A poet of reunified Germany, Durs Grünbein was born in Dresden, lives with his family in eastern Berlin, and works in a room he rents in western Berlin. He has published numerous collections of poetry and essays in German, and has translated a variety of authors, including John Ashbery, Samuel Beckett, Henri Michaux, and the classic texts Aeschylus’s The Persians and Seneca’s Thyestes.

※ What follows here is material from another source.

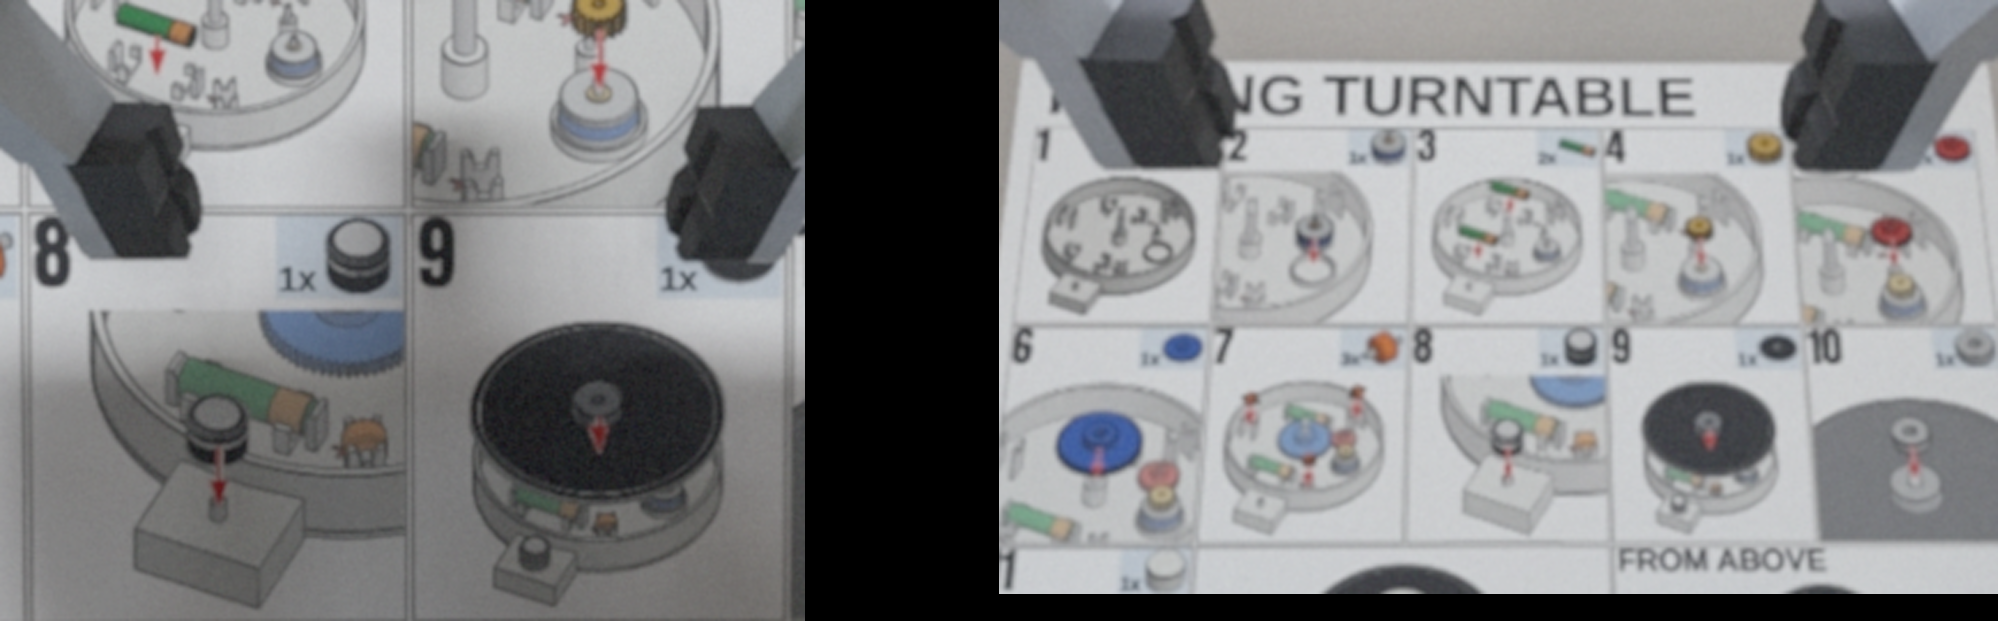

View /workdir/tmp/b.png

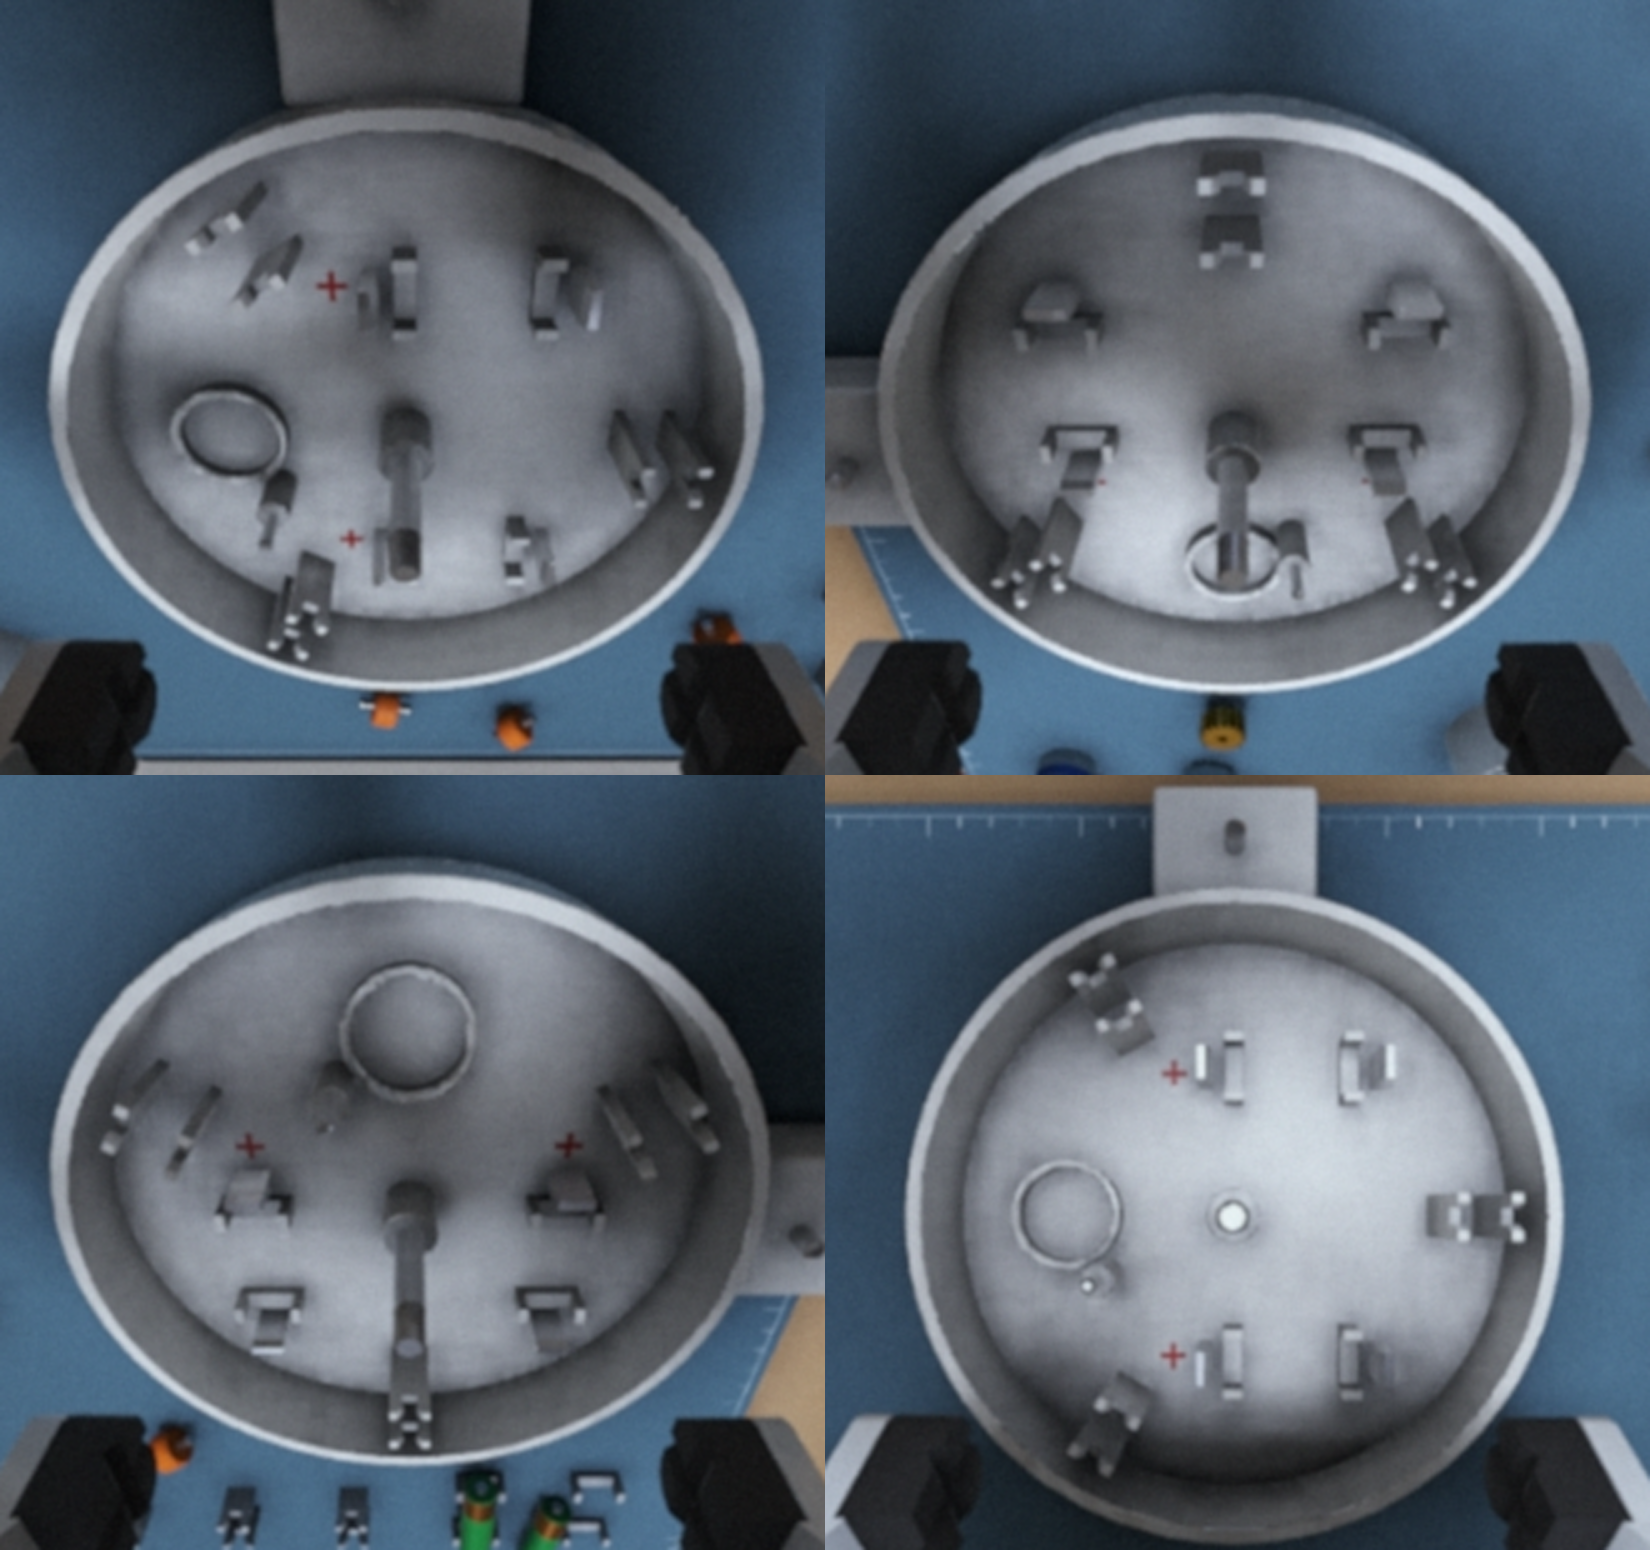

Grünbein’s poetry is witty, wry, perceptive, and influenced by a broad range of literary texts while it presents the disillusionment of having grown up in East Germany and explores Germany’s new identity in post-Cold War Europe. Critic Helen Vendler, writing in the New Republic, commented on the “sardonic humor, the savagery, the violent candor—all expressed in lines of cool formal elegance.” Philip Ottermann, in The Independent, noted Grünbein’s range: “Grünbein loves to jump from one register to another—one moment he is the street poet of Berlin, the next … all marble and ancient philosophy.” One poem, “Vita Brevis,” begins with a statement of despair: “In a rotten nutshell, I grew up amid the barrenness and confusion.”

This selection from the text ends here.